Que toutefois, cette liste manuscrite produite intitulée " Meubles emportés par Mad. " n'est ni signée, ni datée, et le témoignage n'apporte aucune indication sur les meubles que Madame X... aurait emporté, alors que par ailleurs, M.Y... produit une attestation de son épouse daté du 22 / 02 / 2005 signée par lui-même, Mme X... et un témoin, qui énumère les biens meubles énumérés dans sa lettre du le 12 / 11 / 2004, qu'elle a repris en exécution du premier jugement (le piano, le buffet deux corps et les armes), ainsi que les meubles provenant du Lavandou.

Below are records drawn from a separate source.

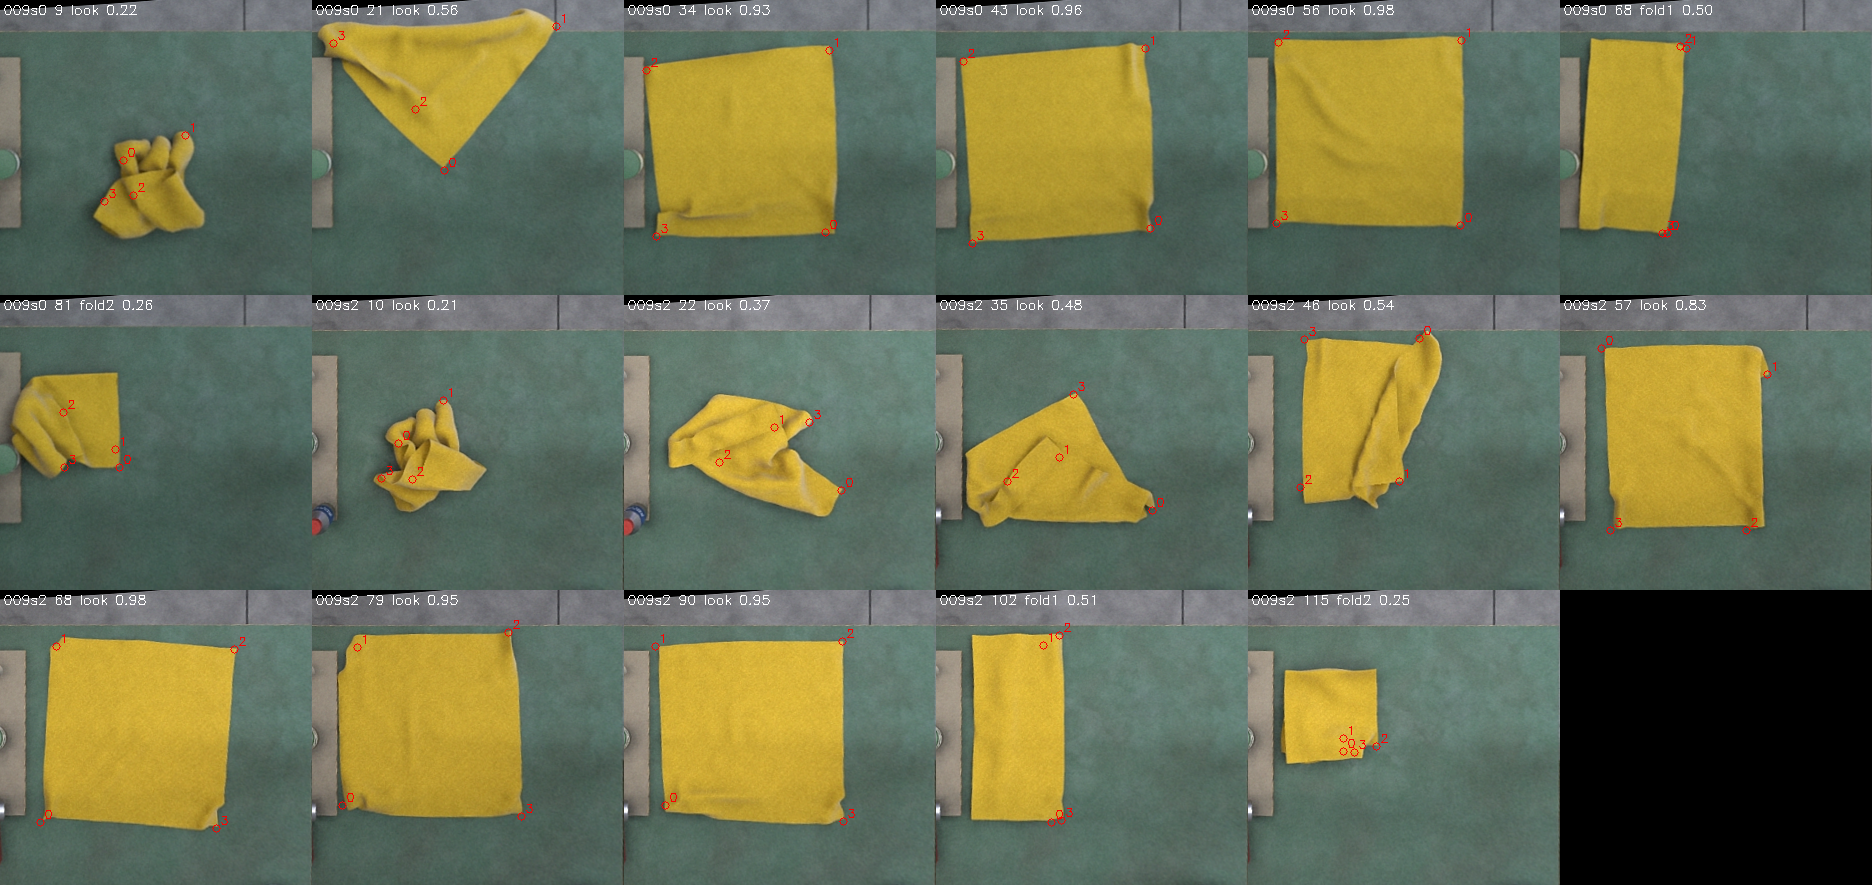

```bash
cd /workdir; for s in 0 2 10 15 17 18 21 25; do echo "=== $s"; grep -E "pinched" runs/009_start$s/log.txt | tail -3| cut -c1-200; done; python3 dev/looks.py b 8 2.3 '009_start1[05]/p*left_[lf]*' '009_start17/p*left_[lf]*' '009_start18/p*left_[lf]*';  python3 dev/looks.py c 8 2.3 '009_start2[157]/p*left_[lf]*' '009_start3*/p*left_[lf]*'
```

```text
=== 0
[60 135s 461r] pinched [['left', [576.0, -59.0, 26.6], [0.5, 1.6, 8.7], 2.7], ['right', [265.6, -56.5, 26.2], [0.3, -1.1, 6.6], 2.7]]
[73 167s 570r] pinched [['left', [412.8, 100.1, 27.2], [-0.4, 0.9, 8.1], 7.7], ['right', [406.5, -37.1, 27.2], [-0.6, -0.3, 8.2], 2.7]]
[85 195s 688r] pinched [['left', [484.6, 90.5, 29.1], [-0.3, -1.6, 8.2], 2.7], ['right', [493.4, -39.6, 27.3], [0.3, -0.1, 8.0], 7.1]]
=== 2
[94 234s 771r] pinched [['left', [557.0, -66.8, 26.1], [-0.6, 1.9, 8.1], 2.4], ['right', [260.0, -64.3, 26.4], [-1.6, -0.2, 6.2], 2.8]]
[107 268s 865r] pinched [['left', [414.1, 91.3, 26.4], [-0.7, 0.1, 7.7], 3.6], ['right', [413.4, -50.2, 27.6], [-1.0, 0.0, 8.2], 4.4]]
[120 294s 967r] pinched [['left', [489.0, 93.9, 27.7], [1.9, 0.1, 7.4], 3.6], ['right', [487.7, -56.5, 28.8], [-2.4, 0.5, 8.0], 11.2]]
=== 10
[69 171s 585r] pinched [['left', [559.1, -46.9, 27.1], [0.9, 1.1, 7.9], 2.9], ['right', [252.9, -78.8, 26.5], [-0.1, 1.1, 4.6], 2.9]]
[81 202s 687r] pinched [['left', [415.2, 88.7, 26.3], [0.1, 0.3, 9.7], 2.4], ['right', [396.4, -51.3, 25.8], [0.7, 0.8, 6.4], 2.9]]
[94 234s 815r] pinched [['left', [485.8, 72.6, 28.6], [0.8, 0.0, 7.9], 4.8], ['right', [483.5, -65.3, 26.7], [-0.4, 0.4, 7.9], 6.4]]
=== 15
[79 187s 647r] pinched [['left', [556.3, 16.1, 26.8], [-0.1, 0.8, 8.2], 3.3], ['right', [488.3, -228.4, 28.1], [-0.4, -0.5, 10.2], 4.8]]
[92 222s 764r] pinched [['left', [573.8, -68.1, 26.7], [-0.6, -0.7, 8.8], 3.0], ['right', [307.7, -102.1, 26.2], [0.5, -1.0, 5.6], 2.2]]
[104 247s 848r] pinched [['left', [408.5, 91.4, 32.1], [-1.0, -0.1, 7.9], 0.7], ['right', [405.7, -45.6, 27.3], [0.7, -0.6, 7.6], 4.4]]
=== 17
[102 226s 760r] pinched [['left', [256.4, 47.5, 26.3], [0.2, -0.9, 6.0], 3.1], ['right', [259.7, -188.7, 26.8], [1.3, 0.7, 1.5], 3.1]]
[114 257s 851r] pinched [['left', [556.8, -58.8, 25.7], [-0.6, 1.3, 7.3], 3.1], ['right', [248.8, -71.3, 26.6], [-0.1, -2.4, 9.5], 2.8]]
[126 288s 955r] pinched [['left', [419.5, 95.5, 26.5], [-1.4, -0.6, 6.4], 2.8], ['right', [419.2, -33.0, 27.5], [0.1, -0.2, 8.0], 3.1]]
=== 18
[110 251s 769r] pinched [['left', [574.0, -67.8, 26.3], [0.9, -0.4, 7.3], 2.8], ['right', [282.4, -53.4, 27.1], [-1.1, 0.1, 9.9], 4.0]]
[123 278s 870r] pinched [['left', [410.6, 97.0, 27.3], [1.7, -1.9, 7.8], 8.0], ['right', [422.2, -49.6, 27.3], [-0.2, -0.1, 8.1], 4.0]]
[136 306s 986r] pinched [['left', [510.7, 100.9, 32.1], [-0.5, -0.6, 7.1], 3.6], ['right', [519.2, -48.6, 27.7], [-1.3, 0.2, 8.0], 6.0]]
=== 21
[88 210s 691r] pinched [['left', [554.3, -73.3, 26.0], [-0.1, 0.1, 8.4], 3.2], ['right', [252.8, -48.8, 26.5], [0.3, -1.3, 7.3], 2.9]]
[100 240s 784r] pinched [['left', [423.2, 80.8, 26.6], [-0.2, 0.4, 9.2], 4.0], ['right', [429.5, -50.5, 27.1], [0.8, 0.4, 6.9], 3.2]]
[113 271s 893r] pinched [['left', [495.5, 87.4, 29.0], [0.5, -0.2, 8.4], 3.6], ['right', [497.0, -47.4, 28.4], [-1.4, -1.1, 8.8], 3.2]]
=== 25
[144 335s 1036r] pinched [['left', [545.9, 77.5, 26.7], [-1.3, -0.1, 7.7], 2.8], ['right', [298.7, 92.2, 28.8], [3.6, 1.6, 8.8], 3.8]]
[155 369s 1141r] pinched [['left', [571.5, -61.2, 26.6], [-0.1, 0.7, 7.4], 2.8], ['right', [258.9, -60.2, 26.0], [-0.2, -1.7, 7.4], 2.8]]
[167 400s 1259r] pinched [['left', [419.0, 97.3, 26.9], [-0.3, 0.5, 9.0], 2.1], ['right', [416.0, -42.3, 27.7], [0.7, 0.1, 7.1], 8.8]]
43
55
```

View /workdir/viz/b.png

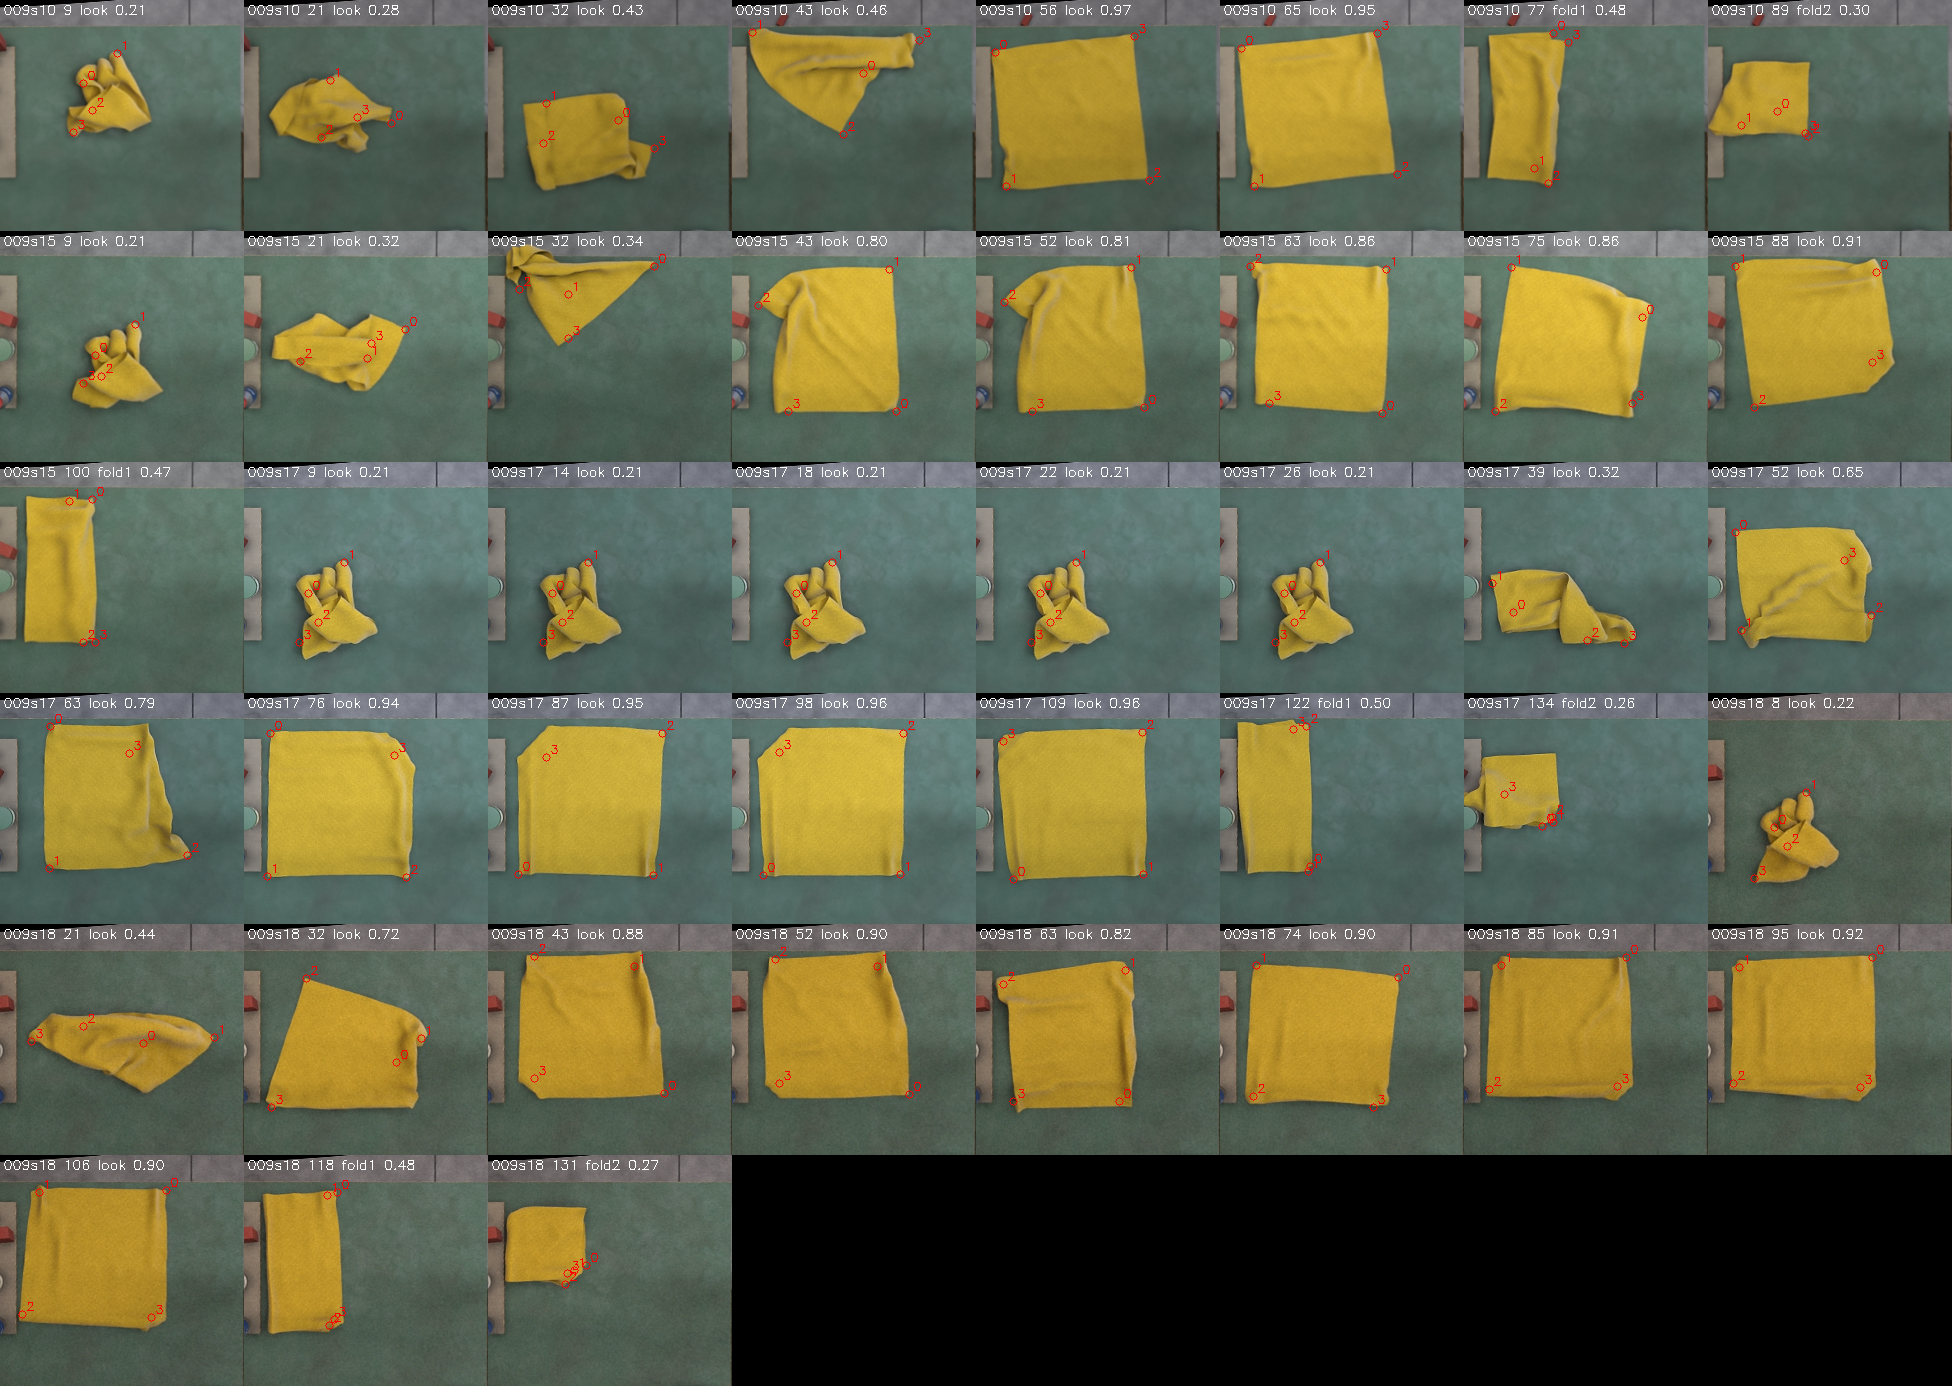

Que concernant les meubles du Lavandou, il y a lieu de considérer, que même si certains témoins affirment que certains manquaient dès le mois d'août 2000, que les meubles du Lavandou ont été partagés, et qu'en exécution du jugement entrepris, Mme X... a fini par récupérer ses derniers biens propres ;

Qu'en revanche, par la liste non ratifiée par lui-même et son épouse, M.Y... ne rapporte pas la preuve que les meubles figurant sur la liste manuscrite qu'il produit aurait été partagés, qu'il convient en conséquences, de renvoyer les parties devant le notaire pour qu'il soit procédé à une estimation du mobilier qui sera porté à l'actif de la communauté.

Sur les crédits souscrits par Mme X... auprès du Conseil général et COFINOGA, pour financer le tracteur

Attendu que le premier juge a estimé que même si M.Y... n'avait pas signé ces crédits, il convenait néanmoins en application de l'A. 220 du Code Civil , que ce dernier rembourse les sommes réglées par l'épouse seule après le 3 mars 2000, soit 835,04 € et 219,54 € ;

Que le jugement sera confirmé dès lors que la modicité des emprunts ainsi souscrits relèvent manifestement de la solidarité entre époux.

Sur les placements

Attendu que Mme X... s'inquiétant des contrats souscrits auprès de la Cie AXA, s'est rapprochée de la compagnie, et après de nombreuses démarches, rapporte la preuve (pièce no56) que parmi les quatre contrats :

no 824931232088 souscrit au nom de M. Mme Y...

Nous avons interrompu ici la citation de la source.